Chris Locke, RageBoy, who was apparently related in some way to the sites where Kathy was harrassed (given the confusion around the facts I really hesitate to make any claims stronger than that), ironically brought up the Well in his defense of the sites in question. He talked about “You Own Your Own Words” being the core ethos of the Well and how he had taken that to be a guiding principle. He interprets it as “I will not take responsibility for what someone else said, nor will I censor what another individual wrote.” But there’s two problems with that statement. The first is that YOYOW doesn’t mean you disclaim or censor anyone else’s writing. It means literally what it says — you have copyright ownership over your own words.

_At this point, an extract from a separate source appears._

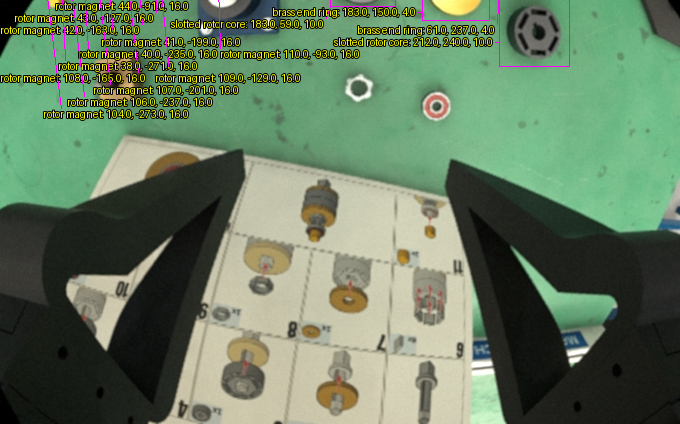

No one else can take them, use them or post them anywhere outside the Well without your permission. The other problem is that YOYOW is only one of the well’s core ethos…es (ethosii?). The other one is that no one is anonymous, so you MUST take ownership of your words. The O in YOYOW has meaning. Your real name it attatched to every single post. Which brings us full circle to the notion of identity on the internet, and standing up for what you say.

I don’t have a magic beans, golden ticket solution to solving any of these problems. The dark cynic in me believes that after everyone’s militant anger over Kathy’s post wears off some other bright shiny thing will come along for the blogger crowd and nothing will ever happen and we’ll all be back to angry email and ugly photoshop and frightening women away from participating in the net in no time flat.

But then I do think, what if more of us do speak up the way Kathy did. Stop deleting the comments. Start posting the email. Start telling the assholes in forums and blog comments that they are being assholes, rather than just shrugging or ignoring or clicking through or (gasp) removing that person’s blog feed from our news reader (gasp). We have a zillion ways in real life of registering disapproval when someone says something idiotic, from frowning to turning away to actually saying “boy, that was dumb.” There’s not a lot like that online. Maybe in addition to just “digg down” or “-1” we should stand up and speak up more often. Maybe through social engineering, not just web engineering, we can create a better community and a better culture online.

Optimism wins out over sad and tired after all. I’ll probably get death threats for suggesting it.